Dat klopt wel ja. Ik dacht juist aan sectoren waarin we veel te verliezen hebben maar ook industrieën waar we in het geheel geen gevestigde belangen hebben kunnen we inderdaad een boost (blijven) geven.
Het geeft te denken dat juist twee kleine, atypische, irrelevante landen als Noorwegen en Nederland electrische mobiliteit initieren. Uitgerekend landen die hun rijkdom 100% te danken hebben aan de verkoop van fossiele brandstoffen.
Mensen in hun natuurlijke staat kopen geen EV’s. Dat doen ze alleen als er snoepjes worden uitgedeeld (subsidies).
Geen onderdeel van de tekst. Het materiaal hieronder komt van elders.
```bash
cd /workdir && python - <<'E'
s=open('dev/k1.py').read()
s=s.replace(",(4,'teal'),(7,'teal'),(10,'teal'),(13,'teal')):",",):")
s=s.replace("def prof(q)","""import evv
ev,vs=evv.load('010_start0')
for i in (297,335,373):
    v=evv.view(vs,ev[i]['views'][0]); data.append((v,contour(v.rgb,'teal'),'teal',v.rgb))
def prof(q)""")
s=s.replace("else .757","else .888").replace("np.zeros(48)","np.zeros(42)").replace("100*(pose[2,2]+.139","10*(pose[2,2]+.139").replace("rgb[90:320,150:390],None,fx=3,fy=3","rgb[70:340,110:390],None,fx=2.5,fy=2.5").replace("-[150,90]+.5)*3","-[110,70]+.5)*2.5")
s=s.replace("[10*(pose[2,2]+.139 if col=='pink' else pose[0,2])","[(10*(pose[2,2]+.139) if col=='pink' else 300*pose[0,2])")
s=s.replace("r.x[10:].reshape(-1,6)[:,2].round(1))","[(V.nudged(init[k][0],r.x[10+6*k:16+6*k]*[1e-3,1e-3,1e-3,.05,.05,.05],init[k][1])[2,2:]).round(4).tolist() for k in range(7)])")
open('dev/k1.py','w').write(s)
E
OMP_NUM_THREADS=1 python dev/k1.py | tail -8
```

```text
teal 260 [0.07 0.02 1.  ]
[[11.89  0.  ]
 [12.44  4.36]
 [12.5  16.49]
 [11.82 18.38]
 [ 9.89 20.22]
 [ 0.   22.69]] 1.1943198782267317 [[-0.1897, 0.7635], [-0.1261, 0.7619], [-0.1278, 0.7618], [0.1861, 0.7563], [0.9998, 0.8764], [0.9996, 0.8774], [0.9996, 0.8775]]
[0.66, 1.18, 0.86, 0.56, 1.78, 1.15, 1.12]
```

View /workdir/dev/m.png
Transities die gebaseerd zijn op snoepjes uitdelen, lijken mij niet erg duurzaam en zijn bovendien op langere termijn onbetaalbaar. Overigens als je je verdiept in de LCA’s van EV’s, maakt het vanuit een CO2-emissie perspectief nauwelijks verschil of je een EV of een auto met een verbrandingsmotor koopt. Volgens mij is de beste manier om CO2 te besparen geen fossiele of electrische mobiliteit, maar vooral minder mobiliteit.
https://www.rtlz.nl/life/artikel/4597971/bijtelling-tesla-verkopen-jaguar-i-pace-model-s
€0,60 per kWh voor elektriciteit via zonnepanelen (zie het artikel) is evenmin betaalbaar op de langere termijn. Punt is dat dit soort technologieën eerst een oneerlijk concurrentievoordeel moeten krijgen, voordat ze concurrerend worden. Tegelijkertijd moet je zsm de subsidie afschalen, vandaar ook de 8% bijtelling voor 2020.
Ik weet niet welke LCA je bedoelt. Degenen die ik heb gelezen, zijn zeer positief over EV’s, bijvoorbeeld: https://www.transportenvironment.org/sites/te/files/publications/2017_10_EV_LCA_briefing_final.pdf Het grootste voordeel is dat de energiebron duurzaam gemaakt kan worden, of zelfs al is. Vanuit die overweging snap ik in ieder geval het subsidiebeleid Noorwegen heel goed.
Thijs,
Jouw obscurantisme gaat weer naar de next level, met het aangeven dat hernieuwbare energie “goedkoper” zou zijn dan energie uit fossiele bronnen. Is volstrekt belachelijk en zonder enige betekenis, zolang er nergens ter wereld landen, steden, dorpen, wijken of straten zijn, die uitsluitend draaien op dat soort energie als vergelijk. Dat gaat ook helemaal nooit gebeuren, omdat hernieuwbaar 100% afhankelijk is van niet alleen fossiele bronnen as such, maar ook van systemen en infrastructuren die 100% daarvan afhankelijk zijn.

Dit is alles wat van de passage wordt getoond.